Slow Fashion Citizen: Elizabeth L. Cline

BY KATRINA RODABAUGH // There are few books I can wholeheartedly recommend the way I can recommend Overdressed: The Shockingly High Cost of Cheap Fashion to anyone interested in sustainable fashion. That’s right, anyone. I first came across this book by Elizabeth L. Cline when I heard her interviewed on NPR a few years ago. I promptly bought the book and read it cover to cover. I actually think it should be required reading for anyone interested in the slow fashion movement. Can we have required reading for sustainable movements?

Overdressed follows Cline’s journey as she comes to the realization that her own closet is spilling with cheap clothing and she needs a major wardrobe overhaul. But then the book follows her journalistic research into the history of the fashion industry in America, and why and when it moved overseas; the shift in American ideals around value and scoring a bargain; the shift in consumer habits to shop all the time, all year round; the life of secondhand clothing once it leaves our closets; and her own solutions to reclaim her closet and better align with the ethics and ecological values of sustainable fashion. But mostly, this book changed my life.
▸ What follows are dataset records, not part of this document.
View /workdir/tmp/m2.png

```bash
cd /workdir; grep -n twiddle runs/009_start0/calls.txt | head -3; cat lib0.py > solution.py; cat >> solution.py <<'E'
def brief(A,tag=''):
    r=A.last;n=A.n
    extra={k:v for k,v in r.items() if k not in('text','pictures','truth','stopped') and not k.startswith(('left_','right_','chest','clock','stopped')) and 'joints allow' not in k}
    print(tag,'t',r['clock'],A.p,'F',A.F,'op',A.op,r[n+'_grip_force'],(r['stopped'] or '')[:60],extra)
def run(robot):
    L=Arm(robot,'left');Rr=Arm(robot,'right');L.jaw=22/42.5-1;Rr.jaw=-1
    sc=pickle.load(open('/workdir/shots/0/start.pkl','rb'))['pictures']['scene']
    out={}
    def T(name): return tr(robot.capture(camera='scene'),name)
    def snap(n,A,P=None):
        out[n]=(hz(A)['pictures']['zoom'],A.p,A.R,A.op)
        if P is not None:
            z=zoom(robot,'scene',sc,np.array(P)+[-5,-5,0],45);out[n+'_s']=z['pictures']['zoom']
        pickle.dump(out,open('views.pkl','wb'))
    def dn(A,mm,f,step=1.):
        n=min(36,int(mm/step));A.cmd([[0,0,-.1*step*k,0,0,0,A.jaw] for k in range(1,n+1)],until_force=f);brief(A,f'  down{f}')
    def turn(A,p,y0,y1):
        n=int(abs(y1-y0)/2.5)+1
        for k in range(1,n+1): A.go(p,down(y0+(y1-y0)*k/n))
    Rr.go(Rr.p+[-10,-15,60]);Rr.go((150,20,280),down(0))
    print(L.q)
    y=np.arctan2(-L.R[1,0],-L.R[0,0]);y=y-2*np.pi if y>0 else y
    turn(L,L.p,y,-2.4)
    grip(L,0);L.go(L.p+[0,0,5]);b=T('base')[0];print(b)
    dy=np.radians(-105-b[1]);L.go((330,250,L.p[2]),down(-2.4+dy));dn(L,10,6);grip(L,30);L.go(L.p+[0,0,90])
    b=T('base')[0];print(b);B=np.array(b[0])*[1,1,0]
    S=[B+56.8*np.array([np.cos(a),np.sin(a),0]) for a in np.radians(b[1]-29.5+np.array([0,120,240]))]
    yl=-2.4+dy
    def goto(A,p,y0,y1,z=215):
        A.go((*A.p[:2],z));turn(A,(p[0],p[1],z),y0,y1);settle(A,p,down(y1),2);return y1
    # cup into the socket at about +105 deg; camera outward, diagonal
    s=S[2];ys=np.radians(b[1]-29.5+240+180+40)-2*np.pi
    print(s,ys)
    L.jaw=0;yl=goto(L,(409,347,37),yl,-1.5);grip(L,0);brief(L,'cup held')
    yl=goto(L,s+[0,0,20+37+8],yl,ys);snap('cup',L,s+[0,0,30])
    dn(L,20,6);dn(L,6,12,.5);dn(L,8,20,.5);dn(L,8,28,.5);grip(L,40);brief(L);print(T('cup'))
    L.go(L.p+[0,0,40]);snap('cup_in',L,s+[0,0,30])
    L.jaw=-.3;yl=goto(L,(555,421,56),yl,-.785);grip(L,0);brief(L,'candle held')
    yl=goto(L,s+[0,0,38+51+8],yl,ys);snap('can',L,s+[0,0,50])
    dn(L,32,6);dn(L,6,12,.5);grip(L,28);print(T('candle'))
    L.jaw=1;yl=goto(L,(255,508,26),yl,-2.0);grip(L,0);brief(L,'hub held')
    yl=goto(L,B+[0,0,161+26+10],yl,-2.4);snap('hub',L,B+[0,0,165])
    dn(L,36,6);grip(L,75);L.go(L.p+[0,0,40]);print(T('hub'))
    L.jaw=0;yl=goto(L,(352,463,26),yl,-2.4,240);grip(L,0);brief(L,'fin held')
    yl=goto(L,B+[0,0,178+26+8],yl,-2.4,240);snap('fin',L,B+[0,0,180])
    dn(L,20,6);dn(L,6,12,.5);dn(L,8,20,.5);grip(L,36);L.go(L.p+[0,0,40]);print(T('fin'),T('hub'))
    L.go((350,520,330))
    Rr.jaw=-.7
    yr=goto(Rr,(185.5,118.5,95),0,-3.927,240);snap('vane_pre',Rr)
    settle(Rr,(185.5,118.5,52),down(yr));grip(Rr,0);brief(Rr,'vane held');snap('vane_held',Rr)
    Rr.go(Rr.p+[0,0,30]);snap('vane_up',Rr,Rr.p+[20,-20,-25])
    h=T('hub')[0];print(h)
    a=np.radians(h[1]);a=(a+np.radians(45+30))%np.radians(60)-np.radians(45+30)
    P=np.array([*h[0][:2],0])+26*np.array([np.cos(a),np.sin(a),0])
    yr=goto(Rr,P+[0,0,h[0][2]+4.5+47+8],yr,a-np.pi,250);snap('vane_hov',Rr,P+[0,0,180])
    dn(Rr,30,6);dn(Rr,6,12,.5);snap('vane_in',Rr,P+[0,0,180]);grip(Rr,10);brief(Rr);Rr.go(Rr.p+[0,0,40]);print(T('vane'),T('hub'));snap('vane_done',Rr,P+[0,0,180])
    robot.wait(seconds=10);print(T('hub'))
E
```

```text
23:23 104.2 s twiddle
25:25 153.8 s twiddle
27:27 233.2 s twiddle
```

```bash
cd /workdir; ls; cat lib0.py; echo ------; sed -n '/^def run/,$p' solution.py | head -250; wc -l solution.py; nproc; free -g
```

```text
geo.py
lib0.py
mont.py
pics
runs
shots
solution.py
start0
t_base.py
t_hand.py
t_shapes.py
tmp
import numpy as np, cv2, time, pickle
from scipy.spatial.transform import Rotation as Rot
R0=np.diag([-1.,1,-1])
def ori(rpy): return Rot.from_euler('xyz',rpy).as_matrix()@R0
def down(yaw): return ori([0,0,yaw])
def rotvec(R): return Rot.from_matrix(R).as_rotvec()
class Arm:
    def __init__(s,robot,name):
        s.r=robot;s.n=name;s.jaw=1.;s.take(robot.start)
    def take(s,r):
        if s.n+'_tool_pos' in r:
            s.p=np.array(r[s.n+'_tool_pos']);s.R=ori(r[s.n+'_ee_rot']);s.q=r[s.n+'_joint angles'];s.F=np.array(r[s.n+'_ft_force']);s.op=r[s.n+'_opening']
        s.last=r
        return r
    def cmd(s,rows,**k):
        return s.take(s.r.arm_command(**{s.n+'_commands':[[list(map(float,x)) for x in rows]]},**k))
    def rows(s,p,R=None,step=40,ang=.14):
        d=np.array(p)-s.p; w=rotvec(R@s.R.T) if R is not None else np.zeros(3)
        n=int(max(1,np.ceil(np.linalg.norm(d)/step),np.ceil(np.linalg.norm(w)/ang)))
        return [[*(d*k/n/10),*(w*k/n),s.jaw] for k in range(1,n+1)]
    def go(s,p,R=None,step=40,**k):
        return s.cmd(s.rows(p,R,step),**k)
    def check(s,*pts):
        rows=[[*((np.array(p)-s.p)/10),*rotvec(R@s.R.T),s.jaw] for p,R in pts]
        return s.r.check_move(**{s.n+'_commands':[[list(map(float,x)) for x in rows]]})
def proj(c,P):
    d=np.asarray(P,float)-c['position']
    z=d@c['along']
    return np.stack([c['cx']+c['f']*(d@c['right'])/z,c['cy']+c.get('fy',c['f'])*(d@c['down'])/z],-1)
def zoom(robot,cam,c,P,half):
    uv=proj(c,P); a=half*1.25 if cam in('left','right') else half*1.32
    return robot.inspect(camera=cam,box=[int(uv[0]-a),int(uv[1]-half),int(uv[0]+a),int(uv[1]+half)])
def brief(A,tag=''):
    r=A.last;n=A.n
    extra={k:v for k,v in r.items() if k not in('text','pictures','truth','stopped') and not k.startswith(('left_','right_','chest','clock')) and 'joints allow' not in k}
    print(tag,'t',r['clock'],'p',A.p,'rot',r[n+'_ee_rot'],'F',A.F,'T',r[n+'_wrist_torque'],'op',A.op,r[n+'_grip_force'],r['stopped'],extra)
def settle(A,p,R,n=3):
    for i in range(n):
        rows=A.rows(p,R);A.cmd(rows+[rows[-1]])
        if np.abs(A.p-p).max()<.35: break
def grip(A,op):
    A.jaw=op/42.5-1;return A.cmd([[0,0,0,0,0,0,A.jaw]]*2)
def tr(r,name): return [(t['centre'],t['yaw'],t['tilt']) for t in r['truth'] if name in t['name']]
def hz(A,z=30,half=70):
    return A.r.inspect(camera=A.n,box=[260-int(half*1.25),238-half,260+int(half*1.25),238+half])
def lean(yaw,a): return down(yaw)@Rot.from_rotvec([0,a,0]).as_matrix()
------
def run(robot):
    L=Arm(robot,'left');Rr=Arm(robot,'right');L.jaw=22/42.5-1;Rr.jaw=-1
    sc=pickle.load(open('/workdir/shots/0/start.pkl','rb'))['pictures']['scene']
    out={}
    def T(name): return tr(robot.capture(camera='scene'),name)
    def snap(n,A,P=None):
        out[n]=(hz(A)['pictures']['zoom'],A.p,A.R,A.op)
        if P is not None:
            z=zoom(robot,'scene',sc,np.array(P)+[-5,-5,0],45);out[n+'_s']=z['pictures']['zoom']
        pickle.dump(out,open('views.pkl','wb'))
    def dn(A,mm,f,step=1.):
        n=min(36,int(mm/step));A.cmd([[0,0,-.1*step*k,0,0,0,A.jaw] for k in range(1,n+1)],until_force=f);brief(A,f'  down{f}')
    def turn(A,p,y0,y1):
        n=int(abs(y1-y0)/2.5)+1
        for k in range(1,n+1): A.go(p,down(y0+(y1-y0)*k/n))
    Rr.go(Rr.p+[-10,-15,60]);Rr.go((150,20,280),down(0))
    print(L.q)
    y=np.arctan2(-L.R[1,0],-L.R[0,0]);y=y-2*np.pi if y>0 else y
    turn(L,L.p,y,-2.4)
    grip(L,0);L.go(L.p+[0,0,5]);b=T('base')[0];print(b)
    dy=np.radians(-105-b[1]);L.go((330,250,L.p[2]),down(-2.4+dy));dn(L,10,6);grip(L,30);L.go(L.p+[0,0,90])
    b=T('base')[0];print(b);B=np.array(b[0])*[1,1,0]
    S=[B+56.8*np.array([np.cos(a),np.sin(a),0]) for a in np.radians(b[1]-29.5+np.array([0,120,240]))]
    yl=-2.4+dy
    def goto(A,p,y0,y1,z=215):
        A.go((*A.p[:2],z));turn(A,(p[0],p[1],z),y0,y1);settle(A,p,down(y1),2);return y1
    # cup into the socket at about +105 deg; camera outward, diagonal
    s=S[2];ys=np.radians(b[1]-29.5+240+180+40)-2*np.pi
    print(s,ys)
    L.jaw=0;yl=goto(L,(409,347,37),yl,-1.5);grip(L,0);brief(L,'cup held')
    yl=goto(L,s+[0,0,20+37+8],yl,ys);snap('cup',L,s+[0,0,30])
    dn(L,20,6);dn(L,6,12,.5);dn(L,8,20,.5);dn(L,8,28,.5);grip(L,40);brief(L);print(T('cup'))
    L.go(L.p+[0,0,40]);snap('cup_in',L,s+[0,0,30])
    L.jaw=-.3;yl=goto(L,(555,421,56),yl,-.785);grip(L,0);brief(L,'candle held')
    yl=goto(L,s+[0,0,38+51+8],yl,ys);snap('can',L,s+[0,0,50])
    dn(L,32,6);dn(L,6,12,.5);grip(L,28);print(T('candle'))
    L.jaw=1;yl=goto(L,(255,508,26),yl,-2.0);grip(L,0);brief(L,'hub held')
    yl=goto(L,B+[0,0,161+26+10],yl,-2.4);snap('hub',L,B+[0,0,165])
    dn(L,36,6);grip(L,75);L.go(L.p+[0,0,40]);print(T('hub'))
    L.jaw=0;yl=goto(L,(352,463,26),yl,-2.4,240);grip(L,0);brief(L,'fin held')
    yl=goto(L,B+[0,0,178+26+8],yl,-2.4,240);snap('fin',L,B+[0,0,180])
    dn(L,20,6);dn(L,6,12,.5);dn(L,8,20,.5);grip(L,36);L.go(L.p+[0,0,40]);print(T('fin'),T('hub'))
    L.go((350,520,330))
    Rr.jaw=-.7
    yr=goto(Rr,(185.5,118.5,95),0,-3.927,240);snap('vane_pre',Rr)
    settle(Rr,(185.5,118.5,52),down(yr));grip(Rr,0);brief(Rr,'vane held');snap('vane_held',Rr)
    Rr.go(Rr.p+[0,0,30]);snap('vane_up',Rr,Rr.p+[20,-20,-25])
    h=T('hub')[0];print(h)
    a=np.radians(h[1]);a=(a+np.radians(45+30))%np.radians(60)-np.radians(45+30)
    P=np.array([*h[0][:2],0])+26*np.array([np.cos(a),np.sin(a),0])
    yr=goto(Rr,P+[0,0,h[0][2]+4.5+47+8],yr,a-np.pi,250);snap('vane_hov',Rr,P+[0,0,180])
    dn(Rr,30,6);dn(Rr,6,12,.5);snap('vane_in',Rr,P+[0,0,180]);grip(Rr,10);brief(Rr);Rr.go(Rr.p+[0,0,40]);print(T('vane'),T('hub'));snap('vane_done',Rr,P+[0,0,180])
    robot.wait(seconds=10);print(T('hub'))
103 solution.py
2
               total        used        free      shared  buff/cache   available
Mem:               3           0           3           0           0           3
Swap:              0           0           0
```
I’ve now read dozens of books on sustainable fashion and I certainly have a handful of favorites, but Cline’s remains at the top of my list as essential slow-fashion reading. It’s so important that we understand the history, politics, economics and psychology that led to fast fashion, and that we better understand the potential of our impact as slow-fashion supporters. So, I imagine it comes with very little surprise that I’m absolutely thrilled to share this interview with Elizabeth Cline. Welcome, Elizabeth!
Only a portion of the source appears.